Sejak pagi informasi mengenai titik banjir tersebut didapatkan dari Kepala Pusat Data Informasi dan Humas BNPB Sutopo Purwo Nugroho melalui keterangan tertulisnya. Melalui akun Twitternya @Sutopo_BNPB dia mengeluhkan sulitnya akses data dari Badan Penanggulangan Bencana Daerah (BPBD) DKI Jakarta.
"Sulit sekali akses data banjir ke BPBD DKI Jakarta saat ini. Posko BNPB meminta data tapi tidak dikirim. Ada masalah apa?" tulis Sutopo dalam akun resminya yang dikutip detikcom, Selasa (21/2/2017).
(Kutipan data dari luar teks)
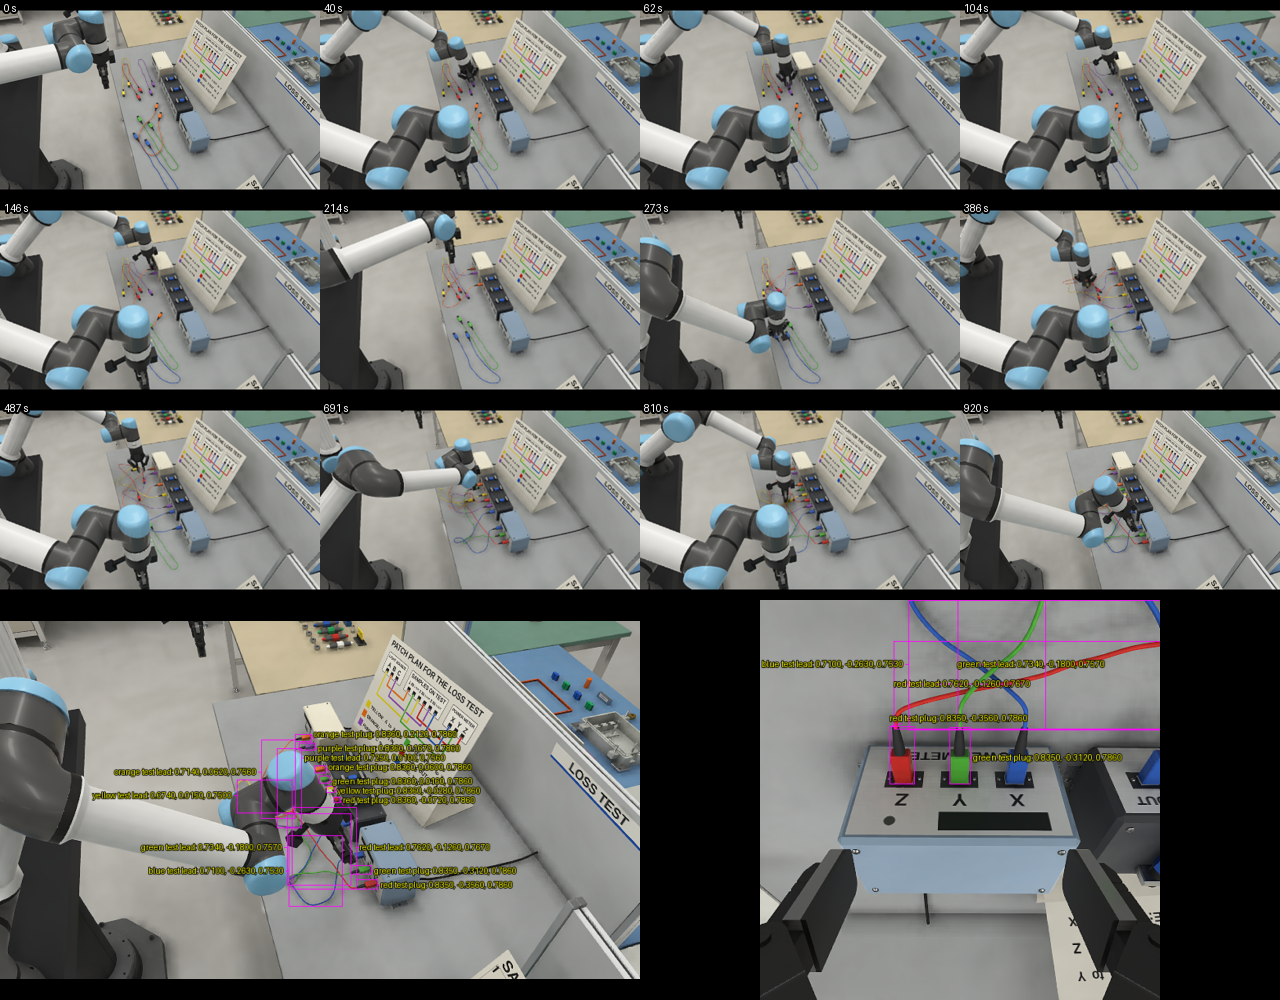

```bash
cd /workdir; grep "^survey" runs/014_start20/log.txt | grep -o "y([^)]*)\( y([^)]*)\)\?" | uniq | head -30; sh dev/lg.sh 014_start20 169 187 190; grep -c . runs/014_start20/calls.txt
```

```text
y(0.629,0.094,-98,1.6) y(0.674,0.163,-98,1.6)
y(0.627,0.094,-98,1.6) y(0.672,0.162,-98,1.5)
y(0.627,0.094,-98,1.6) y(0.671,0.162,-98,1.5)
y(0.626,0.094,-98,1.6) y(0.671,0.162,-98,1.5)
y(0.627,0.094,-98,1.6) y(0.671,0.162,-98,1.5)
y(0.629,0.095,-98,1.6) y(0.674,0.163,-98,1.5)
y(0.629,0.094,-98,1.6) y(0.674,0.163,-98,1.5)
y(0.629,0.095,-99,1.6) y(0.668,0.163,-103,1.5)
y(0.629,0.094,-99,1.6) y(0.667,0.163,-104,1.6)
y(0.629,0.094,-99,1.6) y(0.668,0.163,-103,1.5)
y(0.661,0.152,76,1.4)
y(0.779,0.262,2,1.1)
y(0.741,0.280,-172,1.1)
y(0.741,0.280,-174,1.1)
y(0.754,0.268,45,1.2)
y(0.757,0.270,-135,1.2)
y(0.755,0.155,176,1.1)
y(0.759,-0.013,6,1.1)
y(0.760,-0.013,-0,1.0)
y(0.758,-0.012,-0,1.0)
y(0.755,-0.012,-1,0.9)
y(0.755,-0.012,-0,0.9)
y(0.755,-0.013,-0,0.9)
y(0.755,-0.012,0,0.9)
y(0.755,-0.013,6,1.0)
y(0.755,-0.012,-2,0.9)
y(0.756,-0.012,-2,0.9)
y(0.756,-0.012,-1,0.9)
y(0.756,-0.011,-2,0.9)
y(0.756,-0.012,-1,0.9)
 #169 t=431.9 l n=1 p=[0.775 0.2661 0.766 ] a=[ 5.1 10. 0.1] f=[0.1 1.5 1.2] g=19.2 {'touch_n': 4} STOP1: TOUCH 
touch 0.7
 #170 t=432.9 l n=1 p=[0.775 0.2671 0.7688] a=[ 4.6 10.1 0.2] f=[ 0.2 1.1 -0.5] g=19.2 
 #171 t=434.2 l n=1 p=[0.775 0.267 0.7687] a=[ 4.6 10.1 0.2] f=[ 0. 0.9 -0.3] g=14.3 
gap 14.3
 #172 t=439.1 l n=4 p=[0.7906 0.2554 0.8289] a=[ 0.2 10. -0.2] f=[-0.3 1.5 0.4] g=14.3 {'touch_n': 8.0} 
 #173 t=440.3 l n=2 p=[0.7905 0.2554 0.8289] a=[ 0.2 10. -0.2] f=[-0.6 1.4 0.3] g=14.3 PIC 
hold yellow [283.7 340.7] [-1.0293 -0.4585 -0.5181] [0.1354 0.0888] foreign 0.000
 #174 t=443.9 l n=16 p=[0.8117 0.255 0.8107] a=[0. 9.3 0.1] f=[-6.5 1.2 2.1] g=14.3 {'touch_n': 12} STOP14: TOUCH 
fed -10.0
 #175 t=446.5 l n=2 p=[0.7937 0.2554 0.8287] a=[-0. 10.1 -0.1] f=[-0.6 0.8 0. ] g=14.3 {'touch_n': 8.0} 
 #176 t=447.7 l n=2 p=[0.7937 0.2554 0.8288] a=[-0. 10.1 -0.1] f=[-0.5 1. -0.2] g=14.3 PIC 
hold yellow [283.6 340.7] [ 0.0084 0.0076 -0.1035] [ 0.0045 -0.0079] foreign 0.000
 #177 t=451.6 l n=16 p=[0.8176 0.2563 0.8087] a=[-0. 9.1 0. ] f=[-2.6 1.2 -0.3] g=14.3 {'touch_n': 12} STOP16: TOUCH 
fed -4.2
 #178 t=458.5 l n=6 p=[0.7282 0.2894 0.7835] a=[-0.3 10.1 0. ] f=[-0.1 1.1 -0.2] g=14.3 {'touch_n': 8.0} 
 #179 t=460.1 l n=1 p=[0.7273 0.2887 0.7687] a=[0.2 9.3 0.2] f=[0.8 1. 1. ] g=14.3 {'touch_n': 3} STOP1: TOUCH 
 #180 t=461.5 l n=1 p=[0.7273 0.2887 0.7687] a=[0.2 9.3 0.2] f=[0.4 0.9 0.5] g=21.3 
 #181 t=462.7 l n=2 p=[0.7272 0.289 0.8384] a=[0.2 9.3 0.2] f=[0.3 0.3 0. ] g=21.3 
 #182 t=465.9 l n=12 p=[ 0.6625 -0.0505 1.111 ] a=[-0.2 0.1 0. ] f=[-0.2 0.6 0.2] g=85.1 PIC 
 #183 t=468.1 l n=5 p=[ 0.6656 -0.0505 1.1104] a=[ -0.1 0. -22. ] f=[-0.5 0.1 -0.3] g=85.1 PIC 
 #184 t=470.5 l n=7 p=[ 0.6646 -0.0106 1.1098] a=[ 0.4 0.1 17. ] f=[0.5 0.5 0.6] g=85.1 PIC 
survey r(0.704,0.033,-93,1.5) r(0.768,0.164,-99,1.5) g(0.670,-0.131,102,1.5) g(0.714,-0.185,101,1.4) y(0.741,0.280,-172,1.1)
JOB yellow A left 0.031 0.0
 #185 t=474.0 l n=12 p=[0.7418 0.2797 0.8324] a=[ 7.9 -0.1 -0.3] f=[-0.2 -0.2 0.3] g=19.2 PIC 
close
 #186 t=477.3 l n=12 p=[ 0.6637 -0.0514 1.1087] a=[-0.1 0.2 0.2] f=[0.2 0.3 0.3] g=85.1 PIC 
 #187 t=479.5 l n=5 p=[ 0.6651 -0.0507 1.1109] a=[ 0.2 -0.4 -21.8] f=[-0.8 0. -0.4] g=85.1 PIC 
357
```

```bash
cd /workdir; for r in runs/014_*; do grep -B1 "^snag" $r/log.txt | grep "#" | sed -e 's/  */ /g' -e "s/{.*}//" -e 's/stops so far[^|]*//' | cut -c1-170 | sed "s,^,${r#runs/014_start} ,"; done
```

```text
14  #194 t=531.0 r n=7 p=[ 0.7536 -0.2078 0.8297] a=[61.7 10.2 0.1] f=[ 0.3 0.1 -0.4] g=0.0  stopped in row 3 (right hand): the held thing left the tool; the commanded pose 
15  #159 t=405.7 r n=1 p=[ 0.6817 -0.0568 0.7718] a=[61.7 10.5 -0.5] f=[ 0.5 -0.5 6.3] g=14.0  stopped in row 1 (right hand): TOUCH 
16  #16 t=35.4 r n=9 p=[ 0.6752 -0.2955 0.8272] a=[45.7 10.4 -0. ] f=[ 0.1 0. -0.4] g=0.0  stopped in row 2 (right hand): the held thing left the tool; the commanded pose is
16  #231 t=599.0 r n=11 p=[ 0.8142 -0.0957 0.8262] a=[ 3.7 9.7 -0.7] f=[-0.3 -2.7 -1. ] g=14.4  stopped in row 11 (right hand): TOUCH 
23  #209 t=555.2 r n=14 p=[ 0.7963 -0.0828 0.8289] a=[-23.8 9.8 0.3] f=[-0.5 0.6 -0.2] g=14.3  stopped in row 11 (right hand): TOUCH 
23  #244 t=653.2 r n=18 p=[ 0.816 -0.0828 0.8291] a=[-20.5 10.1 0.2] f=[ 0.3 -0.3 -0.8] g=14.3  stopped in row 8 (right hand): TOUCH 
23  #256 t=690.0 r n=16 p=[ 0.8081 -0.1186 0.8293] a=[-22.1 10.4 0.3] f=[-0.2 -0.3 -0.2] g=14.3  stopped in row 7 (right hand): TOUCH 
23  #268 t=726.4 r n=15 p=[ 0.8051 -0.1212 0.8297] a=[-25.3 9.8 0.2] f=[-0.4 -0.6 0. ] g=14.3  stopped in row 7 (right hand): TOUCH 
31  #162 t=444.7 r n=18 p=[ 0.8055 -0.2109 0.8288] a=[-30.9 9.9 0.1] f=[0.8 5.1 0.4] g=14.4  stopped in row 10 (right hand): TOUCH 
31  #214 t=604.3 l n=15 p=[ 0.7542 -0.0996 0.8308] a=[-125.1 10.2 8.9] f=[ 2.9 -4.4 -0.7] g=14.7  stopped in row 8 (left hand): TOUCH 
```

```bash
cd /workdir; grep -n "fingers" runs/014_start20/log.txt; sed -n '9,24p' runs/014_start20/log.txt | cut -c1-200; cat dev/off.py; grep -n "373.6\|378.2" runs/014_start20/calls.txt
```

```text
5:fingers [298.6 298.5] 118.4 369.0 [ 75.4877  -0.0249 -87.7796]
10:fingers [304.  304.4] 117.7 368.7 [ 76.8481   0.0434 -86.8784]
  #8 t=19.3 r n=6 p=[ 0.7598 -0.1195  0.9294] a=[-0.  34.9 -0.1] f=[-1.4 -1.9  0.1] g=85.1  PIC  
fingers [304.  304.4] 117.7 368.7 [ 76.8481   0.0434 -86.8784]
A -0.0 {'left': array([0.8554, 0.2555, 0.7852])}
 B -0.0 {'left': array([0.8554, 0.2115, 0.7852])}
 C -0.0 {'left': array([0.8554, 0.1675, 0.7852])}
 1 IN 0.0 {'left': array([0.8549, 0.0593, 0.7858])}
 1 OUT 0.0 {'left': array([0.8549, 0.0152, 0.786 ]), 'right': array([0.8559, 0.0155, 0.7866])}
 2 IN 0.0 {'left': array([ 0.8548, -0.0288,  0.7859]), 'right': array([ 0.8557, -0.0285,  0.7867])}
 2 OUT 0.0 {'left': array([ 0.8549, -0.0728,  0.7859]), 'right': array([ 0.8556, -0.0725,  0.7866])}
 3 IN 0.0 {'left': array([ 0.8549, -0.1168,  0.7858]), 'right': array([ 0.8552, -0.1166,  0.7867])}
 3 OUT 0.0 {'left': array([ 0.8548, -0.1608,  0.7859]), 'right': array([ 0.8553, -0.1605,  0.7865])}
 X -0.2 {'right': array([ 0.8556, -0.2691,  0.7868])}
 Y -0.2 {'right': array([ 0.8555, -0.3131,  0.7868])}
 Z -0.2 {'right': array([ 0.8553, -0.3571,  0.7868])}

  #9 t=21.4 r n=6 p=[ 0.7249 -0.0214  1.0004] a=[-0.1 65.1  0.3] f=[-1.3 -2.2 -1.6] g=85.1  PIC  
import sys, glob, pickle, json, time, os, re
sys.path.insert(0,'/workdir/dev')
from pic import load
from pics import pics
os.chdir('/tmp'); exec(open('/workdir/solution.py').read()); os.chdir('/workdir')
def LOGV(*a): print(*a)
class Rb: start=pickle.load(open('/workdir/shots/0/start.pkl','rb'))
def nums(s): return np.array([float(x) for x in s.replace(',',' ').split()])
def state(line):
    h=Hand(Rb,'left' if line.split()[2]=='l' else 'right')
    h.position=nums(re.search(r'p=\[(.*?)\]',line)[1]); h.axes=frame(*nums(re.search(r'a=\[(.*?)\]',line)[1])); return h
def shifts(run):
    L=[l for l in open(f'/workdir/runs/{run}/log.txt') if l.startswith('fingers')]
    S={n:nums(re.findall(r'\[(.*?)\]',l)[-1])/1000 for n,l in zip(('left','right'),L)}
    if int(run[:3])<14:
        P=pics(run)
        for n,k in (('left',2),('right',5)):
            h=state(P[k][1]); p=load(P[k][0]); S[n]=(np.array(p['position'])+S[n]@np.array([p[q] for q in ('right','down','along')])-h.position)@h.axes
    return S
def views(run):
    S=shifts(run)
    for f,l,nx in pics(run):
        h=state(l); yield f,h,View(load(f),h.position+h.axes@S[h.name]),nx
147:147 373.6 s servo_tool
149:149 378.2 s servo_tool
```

SCROLL TO CONTINUE WITH CONTENT
Kepala BNPB Sutopo mengeluh sulit dapat akses data banjir dari BPBD DKI Foto: Screenshot akun Twitter Kepala BNPB Sutopo Purwo Nugroho @Sutopo_BNPB |
Sebelumnya diberitakan terdapat 54 titik banjir dan genangan, yaitu di Jakarta Selatan (11 titik), Jakarta Timur (29 titik), dan Jakarta Utara (14 titik). Banjir juga disebabkan oleh kapasitas drainase Ibu Kota tak sebanding dengan volume air yang mengalir di permukaan dan beberapa sungai berstatus siaga 1 dan 2, yang membuat air di permukaan meluap sehingga air hujan tak bisa mengalir ke sungai dan tertampung.